The book is chock full of information you won’t find on the English Wikipedia page or on the band’s English page of their web site. What I learned most recently was that the atmosphere in the band after the third album, “Ougon no Yoake (The Golden Dawn)” was not very good. Still poor, the band shared rooms when they travelled, and the album sales were declining with each new release. Ningen Isu had done very well as an indies band and had been the darlings of the TV show “Ikasu!! Band no Tengoku (Cool!! Band Heaven)”. But each new release sold less than the previous. Kamidate, who was older than the other two, was not pleased with the way things were going and parted ways with Wajima and Suzuki. Suzuki participated in a glam rock festival dressed as Gene Simmons, if I got that bit right, and met Masahiro Goto there. Suzuki asked him to do an album with the band and Goto obliged.

They first contacted Tony Iommi to produce it, but with compliments on their music, he had to decline because of his own busy schedule. They next asked Gene Simmons who agreed to do the job if they’d pay him 2 million yen (about $20,000). Ningen Isu declined on account of not having that much money. Though a track from the album was used by the Aomori Tourism Bureau and a non-album instrumental was used for a Honda bike commercial, the fourth album “Rashomon” didn’t sell much either. Their label, Meldac, released a compilation album of songs from their first four albums with the Meldac lable – “Ningen Shikkaku”, “Sakura-no-Mori-no-Mankai-no-Shita”, “Ougon no Yoake”, and “Rashomon” – and after that, Ningen Isu’s contract with Meldac expired.

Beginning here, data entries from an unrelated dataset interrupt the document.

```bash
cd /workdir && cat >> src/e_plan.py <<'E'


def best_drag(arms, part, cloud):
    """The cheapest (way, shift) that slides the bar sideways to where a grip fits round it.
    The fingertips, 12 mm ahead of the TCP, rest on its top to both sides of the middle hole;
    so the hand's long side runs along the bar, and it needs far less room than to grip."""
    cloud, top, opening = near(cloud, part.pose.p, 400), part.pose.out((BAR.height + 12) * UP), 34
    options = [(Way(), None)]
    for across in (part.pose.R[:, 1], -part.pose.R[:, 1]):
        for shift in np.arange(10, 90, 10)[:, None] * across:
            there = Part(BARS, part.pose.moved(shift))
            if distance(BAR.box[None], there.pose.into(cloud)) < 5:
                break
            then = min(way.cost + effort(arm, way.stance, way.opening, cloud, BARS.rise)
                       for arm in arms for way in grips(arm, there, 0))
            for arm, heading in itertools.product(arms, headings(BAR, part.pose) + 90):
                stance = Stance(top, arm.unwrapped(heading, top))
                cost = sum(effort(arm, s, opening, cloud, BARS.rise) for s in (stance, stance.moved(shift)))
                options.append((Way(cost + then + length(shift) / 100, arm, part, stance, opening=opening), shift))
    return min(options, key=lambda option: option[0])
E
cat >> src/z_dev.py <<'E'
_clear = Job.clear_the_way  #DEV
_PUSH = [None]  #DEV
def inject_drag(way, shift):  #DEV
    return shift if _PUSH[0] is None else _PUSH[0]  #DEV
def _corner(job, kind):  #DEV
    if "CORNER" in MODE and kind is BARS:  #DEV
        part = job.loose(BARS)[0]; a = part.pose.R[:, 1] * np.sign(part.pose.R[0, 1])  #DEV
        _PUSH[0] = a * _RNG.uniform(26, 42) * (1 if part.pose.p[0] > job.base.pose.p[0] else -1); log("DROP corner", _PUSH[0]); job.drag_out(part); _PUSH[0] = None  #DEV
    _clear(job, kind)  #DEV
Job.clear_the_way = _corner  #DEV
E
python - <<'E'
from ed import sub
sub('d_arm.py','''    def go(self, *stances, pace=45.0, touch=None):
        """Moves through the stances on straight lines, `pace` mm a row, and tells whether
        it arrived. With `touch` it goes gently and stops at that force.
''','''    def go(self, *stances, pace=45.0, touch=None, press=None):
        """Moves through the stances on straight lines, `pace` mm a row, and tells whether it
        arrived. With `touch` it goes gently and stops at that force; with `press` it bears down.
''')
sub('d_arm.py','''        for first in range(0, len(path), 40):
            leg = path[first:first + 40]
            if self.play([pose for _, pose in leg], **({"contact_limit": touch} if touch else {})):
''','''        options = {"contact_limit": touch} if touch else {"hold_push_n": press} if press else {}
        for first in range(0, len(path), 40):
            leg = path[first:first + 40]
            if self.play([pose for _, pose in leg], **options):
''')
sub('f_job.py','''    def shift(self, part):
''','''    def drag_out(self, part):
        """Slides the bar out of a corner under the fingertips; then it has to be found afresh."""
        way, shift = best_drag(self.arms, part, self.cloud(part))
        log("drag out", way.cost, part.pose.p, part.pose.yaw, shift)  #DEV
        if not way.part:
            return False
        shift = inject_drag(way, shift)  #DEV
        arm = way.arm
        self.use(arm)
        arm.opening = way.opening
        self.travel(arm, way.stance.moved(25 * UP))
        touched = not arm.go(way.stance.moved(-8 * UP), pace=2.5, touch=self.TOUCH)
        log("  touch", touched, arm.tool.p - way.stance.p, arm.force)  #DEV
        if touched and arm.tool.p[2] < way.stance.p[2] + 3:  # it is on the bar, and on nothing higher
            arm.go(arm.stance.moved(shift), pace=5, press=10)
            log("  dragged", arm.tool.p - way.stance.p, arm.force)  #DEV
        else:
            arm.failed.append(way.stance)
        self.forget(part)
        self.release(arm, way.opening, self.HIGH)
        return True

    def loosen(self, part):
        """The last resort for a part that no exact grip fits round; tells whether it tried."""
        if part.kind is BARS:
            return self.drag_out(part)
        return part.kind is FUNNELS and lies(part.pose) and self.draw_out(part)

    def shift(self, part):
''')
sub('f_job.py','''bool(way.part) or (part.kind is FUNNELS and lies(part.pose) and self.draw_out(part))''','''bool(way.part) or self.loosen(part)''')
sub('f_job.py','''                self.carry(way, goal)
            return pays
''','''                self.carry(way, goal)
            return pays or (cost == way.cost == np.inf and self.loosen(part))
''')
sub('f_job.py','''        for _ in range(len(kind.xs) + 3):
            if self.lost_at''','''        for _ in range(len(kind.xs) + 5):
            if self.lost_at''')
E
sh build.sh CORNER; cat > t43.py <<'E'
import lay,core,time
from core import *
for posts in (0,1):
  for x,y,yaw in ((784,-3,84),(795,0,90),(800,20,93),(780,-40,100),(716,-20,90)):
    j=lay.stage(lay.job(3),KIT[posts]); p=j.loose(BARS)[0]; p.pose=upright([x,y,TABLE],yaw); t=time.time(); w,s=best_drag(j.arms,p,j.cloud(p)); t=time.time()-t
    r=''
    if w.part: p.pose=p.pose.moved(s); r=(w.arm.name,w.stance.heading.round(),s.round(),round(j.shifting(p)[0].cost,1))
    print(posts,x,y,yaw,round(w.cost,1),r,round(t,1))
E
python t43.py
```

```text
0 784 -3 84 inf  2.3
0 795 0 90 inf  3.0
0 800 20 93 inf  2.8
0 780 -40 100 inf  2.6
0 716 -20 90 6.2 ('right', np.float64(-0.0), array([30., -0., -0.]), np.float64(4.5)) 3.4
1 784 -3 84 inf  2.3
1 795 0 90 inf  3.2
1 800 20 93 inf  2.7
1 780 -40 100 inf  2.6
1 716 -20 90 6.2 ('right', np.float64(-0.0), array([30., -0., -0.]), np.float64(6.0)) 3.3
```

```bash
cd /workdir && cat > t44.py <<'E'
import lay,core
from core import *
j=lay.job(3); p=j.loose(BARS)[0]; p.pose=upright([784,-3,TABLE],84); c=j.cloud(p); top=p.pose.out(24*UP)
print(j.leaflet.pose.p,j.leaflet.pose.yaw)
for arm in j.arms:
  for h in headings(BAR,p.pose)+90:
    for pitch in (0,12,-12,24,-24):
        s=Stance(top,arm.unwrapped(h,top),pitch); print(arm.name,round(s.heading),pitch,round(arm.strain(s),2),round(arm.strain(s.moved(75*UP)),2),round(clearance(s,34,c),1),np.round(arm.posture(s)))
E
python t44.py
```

Ningen Isu’s musical trajectory over the 30 years can be briefly described here. They began as a retro-sound, early seventies heavy rock band but rather swiftly became a terrific heavy prog rock band by their third album, “Ougon no Yoake”. The later half of the 90’s was spent exploring more variety, dipping into hard rock, heavy psych, and heavy prog, with traces of Japanese folk. From 2000 to 2008, Ningen Isu’s sound went more towards the modern day, heavy alternative band, but there was always room for some metal parts as well. Then they gradually became heavier until 2010. The last five albums, they have been at their heaviest yet and sound like a proper heavy metal band.


I’ll hopefully have something of interest to add for every album, and that might just be a post for a future date. I’m thinking maybe to write a short bit for each album and select perhaps three songs that stand out for me and explain why they do. For now, I have made two videos for Music Is A Journey about Ningen Isu, one general video about the band’s history and albums and another about their compilation albums. I’m also responsible for getting the discography up on MetalMusicArchives, which I am still working on.

2 thoughts on “Pull Up a Chair for Ningen Isu

  1. Gerald Belanger says:

    What brand of Bass does Ken-ichi play ?

    • tsubakuro says:

      Hi, Gerald! Very sorry for the late reply. I’ve been away from the site for some time.

      Kenichi Suzuki plays a BC Rich Eagle bass guitar. That’s the light brownish one you see him with these days. I’m not sure if he’s always used BC Rich bass guitars.